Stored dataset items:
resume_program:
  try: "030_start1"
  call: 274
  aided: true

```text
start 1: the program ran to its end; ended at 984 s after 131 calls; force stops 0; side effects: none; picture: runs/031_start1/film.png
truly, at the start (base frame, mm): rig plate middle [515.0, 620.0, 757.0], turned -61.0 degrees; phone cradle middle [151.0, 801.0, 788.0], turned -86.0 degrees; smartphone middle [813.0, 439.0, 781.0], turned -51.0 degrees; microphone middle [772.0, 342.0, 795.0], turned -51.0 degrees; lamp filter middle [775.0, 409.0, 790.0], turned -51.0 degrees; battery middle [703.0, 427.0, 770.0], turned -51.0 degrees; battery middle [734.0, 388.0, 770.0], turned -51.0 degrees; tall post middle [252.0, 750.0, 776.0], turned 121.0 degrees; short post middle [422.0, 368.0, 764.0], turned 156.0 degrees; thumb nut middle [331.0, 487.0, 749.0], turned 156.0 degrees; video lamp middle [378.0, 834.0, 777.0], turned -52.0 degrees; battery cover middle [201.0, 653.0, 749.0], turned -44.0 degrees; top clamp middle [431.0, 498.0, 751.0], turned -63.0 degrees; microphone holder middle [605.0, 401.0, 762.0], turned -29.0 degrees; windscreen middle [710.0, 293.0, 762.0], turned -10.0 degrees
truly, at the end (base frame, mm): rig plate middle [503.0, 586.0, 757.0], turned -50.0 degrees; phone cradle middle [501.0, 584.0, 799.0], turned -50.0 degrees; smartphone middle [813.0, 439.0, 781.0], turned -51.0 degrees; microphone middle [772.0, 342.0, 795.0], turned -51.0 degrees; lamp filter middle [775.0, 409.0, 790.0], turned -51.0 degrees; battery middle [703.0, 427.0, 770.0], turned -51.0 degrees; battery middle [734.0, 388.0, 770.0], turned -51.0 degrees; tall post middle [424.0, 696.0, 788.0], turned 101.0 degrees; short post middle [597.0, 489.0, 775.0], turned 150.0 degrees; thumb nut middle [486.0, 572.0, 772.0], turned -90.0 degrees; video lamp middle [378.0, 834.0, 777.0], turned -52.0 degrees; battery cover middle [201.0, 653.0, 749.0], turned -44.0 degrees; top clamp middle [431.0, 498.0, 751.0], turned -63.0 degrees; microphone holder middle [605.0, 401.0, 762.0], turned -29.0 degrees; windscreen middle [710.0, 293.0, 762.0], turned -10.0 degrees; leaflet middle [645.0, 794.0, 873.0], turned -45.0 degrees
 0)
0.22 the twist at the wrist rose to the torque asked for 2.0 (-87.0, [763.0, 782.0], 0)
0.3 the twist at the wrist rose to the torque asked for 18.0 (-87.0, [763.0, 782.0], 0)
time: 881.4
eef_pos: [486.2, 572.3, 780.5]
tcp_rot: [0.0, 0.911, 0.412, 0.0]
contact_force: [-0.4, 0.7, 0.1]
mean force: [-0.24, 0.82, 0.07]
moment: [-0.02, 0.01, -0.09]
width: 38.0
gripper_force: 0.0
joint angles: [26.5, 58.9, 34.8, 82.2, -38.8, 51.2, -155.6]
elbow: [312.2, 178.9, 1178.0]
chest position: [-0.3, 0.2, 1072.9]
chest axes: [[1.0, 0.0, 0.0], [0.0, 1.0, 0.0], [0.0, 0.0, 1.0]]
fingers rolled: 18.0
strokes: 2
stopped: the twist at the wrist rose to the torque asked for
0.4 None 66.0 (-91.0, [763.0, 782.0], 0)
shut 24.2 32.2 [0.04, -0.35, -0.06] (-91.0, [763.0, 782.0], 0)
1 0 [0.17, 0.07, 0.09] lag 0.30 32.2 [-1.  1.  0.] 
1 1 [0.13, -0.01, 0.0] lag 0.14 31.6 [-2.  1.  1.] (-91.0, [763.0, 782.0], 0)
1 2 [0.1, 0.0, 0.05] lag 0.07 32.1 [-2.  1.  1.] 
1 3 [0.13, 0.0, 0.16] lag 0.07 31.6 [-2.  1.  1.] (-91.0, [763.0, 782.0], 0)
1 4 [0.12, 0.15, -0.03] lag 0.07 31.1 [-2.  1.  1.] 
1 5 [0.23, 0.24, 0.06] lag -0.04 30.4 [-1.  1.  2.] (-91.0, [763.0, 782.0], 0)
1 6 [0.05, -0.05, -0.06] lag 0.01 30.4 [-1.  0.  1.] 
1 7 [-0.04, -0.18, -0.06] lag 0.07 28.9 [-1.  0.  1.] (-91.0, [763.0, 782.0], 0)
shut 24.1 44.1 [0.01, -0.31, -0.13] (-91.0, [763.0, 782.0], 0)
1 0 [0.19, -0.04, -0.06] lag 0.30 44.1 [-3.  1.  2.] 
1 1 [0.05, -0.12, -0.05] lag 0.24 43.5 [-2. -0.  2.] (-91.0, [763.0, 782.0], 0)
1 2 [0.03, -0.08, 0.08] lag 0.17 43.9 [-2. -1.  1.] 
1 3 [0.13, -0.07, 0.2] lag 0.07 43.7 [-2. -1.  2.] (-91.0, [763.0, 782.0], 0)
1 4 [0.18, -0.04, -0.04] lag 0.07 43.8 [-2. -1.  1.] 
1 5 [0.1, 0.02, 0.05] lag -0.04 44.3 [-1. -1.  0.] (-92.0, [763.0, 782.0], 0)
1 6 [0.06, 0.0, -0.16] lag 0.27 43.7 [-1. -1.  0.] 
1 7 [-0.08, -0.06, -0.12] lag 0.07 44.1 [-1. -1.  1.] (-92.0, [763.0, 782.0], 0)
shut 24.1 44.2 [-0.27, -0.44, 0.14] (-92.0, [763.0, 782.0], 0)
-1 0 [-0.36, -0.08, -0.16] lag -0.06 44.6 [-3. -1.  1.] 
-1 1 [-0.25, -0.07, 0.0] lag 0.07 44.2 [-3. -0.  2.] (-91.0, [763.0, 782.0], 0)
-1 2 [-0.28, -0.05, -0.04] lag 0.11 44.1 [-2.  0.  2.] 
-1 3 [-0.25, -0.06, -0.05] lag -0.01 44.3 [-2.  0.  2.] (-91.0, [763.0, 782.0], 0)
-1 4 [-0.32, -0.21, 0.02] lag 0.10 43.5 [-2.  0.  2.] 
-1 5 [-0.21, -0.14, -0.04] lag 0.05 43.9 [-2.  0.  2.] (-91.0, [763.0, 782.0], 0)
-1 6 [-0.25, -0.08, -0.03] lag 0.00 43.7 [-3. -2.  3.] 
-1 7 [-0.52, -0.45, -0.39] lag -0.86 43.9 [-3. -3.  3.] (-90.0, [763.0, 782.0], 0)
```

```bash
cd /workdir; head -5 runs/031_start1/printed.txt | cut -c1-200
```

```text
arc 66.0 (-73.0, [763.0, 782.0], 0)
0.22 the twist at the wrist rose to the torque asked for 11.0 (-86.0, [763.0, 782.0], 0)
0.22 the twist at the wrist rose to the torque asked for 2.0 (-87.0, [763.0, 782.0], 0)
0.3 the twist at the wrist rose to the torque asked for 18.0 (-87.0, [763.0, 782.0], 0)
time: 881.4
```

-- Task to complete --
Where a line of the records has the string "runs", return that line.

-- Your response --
start 1: the program ran to its end; ended at 984 s after 131 calls; force stops 0; side effects: none; picture: runs/031_start1/film.png
cd /workdir; head -5 runs/031_start1/printed.txt | cut -c1-200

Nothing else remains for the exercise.